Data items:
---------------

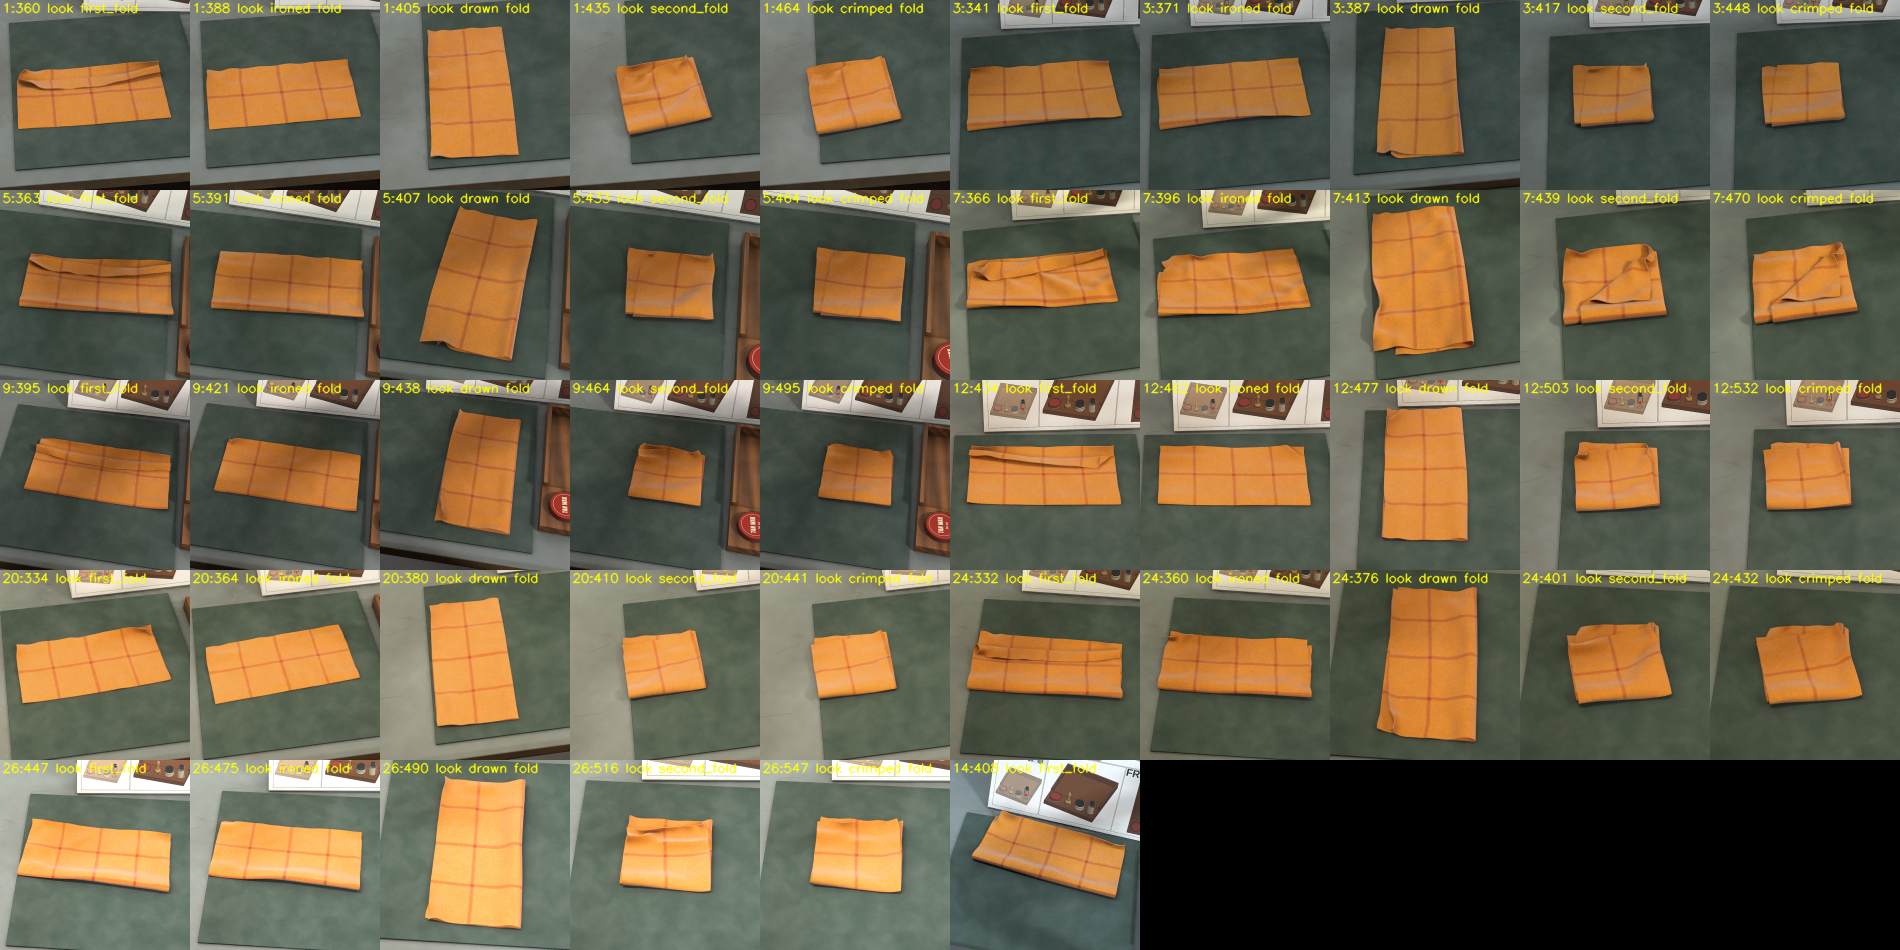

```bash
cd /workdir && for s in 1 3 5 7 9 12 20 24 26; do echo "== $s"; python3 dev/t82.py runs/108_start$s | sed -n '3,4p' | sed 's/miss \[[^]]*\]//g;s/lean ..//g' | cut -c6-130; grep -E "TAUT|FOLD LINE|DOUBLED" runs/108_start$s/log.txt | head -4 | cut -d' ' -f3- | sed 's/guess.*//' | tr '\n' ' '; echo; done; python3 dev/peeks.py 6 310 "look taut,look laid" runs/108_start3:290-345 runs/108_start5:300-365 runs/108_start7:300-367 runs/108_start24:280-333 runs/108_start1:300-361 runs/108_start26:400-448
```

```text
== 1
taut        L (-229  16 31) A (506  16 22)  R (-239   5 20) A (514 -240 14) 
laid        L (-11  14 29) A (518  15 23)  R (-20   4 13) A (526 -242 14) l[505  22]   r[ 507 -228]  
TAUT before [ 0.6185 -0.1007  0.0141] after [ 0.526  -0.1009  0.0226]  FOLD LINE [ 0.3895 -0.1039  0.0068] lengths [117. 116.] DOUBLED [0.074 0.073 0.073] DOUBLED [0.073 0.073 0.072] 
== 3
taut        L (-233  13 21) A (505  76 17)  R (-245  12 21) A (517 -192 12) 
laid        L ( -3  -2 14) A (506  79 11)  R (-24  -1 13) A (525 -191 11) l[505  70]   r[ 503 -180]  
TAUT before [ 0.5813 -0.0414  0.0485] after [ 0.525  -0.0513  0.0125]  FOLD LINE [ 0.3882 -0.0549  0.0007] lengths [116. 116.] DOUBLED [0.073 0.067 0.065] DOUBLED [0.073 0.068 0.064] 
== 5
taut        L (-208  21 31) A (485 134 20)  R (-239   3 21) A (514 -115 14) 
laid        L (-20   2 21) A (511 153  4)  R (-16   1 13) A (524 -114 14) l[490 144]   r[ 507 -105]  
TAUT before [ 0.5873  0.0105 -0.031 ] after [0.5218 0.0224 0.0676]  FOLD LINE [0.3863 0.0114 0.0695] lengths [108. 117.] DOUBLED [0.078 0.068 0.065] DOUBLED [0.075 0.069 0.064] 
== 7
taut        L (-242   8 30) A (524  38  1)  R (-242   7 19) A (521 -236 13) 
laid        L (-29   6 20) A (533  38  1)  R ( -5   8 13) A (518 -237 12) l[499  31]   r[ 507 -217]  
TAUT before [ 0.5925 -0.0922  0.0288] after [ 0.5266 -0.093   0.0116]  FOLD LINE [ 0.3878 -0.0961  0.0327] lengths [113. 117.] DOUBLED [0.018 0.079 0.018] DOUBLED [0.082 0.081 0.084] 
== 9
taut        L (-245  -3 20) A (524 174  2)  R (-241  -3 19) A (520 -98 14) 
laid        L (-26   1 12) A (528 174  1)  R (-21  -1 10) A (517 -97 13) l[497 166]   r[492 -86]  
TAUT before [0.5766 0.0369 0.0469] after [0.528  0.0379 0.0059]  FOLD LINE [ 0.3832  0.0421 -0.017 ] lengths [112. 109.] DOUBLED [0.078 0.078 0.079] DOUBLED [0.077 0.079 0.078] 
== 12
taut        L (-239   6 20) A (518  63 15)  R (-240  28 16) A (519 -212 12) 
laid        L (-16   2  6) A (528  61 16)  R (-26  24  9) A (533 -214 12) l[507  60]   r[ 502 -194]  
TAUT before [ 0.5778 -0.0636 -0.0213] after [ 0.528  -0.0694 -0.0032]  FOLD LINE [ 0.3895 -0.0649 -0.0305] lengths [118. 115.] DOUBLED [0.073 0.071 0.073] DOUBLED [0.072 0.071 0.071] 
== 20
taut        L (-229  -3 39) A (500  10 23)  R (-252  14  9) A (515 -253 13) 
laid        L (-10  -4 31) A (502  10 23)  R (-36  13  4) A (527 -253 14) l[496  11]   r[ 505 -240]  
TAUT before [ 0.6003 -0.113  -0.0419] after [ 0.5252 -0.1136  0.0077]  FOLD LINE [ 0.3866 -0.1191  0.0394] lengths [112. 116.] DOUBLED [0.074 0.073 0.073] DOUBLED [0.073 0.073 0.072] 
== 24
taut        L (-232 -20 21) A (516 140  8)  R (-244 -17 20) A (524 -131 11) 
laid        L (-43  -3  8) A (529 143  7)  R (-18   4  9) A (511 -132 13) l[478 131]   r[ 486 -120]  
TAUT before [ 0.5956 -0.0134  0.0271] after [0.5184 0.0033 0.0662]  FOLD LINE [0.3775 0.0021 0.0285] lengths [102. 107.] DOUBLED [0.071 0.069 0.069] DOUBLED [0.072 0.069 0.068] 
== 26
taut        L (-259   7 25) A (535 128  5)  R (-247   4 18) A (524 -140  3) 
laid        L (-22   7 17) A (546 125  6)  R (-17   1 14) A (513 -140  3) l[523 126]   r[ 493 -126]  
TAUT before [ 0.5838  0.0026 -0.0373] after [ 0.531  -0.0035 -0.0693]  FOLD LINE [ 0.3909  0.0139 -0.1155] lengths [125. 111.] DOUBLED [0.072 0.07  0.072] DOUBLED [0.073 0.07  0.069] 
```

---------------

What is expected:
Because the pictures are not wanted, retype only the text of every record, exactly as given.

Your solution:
```bash
cd /workdir && for s in 1 3 5 7 9 12 20 24 26; do echo "== $s"; python3 dev/t82.py runs/108_start$s | sed -n '3,4p' | sed 's/miss \[[^]]*\]//g;s/lean ..//g' | cut -c6-130; grep -E "TAUT|FOLD LINE|DOUBLED" runs/108_start$s/log.txt | head -4 | cut -d' ' -f3- | sed 's/guess.*//' | tr '\n' ' '; echo; done; python3 dev/peeks.py 6 310 "look taut,look laid" runs/108_start3:290-345 runs/108_start5:300-365 runs/108_start7:300-367 runs/108_start24:280-333 runs/108_start1:300-361 runs/108_start26:400-448
```

```text
== 1
taut        L (-229  16 31) A (506  16 22)  R (-239   5 20) A (514 -240 14) 
laid        L (-11  14 29) A (518  15 23)  R (-20   4 13) A (526 -242 14) l[505  22]   r[ 507 -228]  
TAUT before [ 0.6185 -0.1007  0.0141] after [ 0.526  -0.1009  0.0226]  FOLD LINE [ 0.3895 -0.1039  0.0068] lengths [117. 116.] DOUBLED [0.074 0.073 0.073] DOUBLED [0.073 0.073 0.072] 
== 3
taut        L (-233  13 21) A (505  76 17)  R (-245  12 21) A (517 -192 12) 
laid        L ( -3  -2 14) A (506  79 11)  R (-24  -1 13) A (525 -191 11) l[505  70]   r[ 503 -180]  
TAUT before [ 0.5813 -0.0414  0.0485] after [ 0.525  -0.0513  0.0125]  FOLD LINE [ 0.3882 -0.0549  0.0007] lengths [116. 116.] DOUBLED [0.073 0.067 0.065] DOUBLED [0.073 0.068 0.064] 
== 5
taut        L (-208  21 31) A (485 134 20)  R (-239   3 21) A (514 -115 14) 
laid        L (-20   2 21) A (511 153  4)  R (-16   1 13) A (524 -114 14) l[490 144]   r[ 507 -105]  
TAUT before [ 0.5873  0.0105 -0.031 ] after [0.5218 0.0224 0.0676]  FOLD LINE [0.3863 0.0114 0.0695] lengths [108. 117.] DOUBLED [0.078 0.068 0.065] DOUBLED [0.075 0.069 0.064] 
== 7
taut        L (-242   8 30) A (524  38  1)  R (-242   7 19) A (521 -236 13) 
laid        L (-29   6 20) A (533  38  1)  R ( -5   8 13) A (518 -237 12) l[499  31]   r[ 507 -217]  
TAUT before [ 0.5925 -0.0922  0.0288] after [ 0.5266 -0.093   0.0116]  FOLD LINE [ 0.3878 -0.0961  0.0327] lengths [113. 117.] DOUBLED [0.018 0.079 0.018] DOUBLED [0.082 0.081 0.084] 
== 9
taut        L (-245  -3 20) A (524 174  2)  R (-241  -3 19) A (520 -98 14) 
laid        L (-26   1 12) A (528 174  1)  R (-21  -1 10) A (517 -97 13) l[497 166]   r[492 -86]  
TAUT before [0.5766 0.0369 0.0469] after [0.528  0.0379 0.0059]  FOLD LINE [ 0.3832  0.0421 -0.017 ] lengths [112. 109.] DOUBLED [0.078 0.078 0.079] DOUBLED [0.077 0.079 0.078] 
== 12
taut        L (-239   6 20) A (518  63 15)  R (-240  28 16) A (519 -212 12) 
laid        L (-16   2  6) A (528  61 16)  R (-26  24  9) A (533 -214 12) l[507  60]   r[ 502 -194]  
TAUT before [ 0.5778 -0.0636 -0.0213] after [ 0.528  -0.0694 -0.0032]  FOLD LINE [ 0.3895 -0.0649 -0.0305] lengths [118. 115.] DOUBLED [0.073 0.071 0.073] DOUBLED [0.072 0.071 0.071] 
== 20
taut        L (-229  -3 39) A (500  10 23)  R (-252  14  9) A (515 -253 13) 
laid        L (-10  -4 31) A (502  10 23)  R (-36  13  4) A (527 -253 14) l[496  11]   r[ 505 -240]  
TAUT before [ 0.6003 -0.113  -0.0419] after [ 0.5252 -0.1136  0.0077]  FOLD LINE [ 0.3866 -0.1191  0.0394] lengths [112. 116.] DOUBLED [0.074 0.073 0.073] DOUBLED [0.073 0.073 0.072] 
== 24
taut        L (-232 -20 21) A (516 140  8)  R (-244 -17 20) A (524 -131 11) 
laid        L (-43  -3  8) A (529 143  7)  R (-18   4  9) A (511 -132 13) l[478 131]   r[ 486 -120]  
TAUT before [ 0.5956 -0.0134  0.0271] after [0.5184 0.0033 0.0662]  FOLD LINE [0.3775 0.0021 0.0285] lengths [102. 107.] DOUBLED [0.071 0.069 0.069] DOUBLED [0.072 0.069 0.068] 
== 26
taut        L (-259   7 25) A (535 128  5)  R (-247   4 18) A (524 -140  3) 
laid        L (-22   7 17) A (546 125  6)  R (-17   1 14) A (513 -140  3) l[523 126]   r[ 493 -126]  
TAUT before [ 0.5838  0.0026 -0.0373] after [ 0.531  -0.0035 -0.0693]  FOLD LINE [ 0.3909  0.0139 -0.1155] lengths [125. 111.] DOUBLED [0.072 0.07  0.072] DOUBLED [0.073 0.07  0.069] 
```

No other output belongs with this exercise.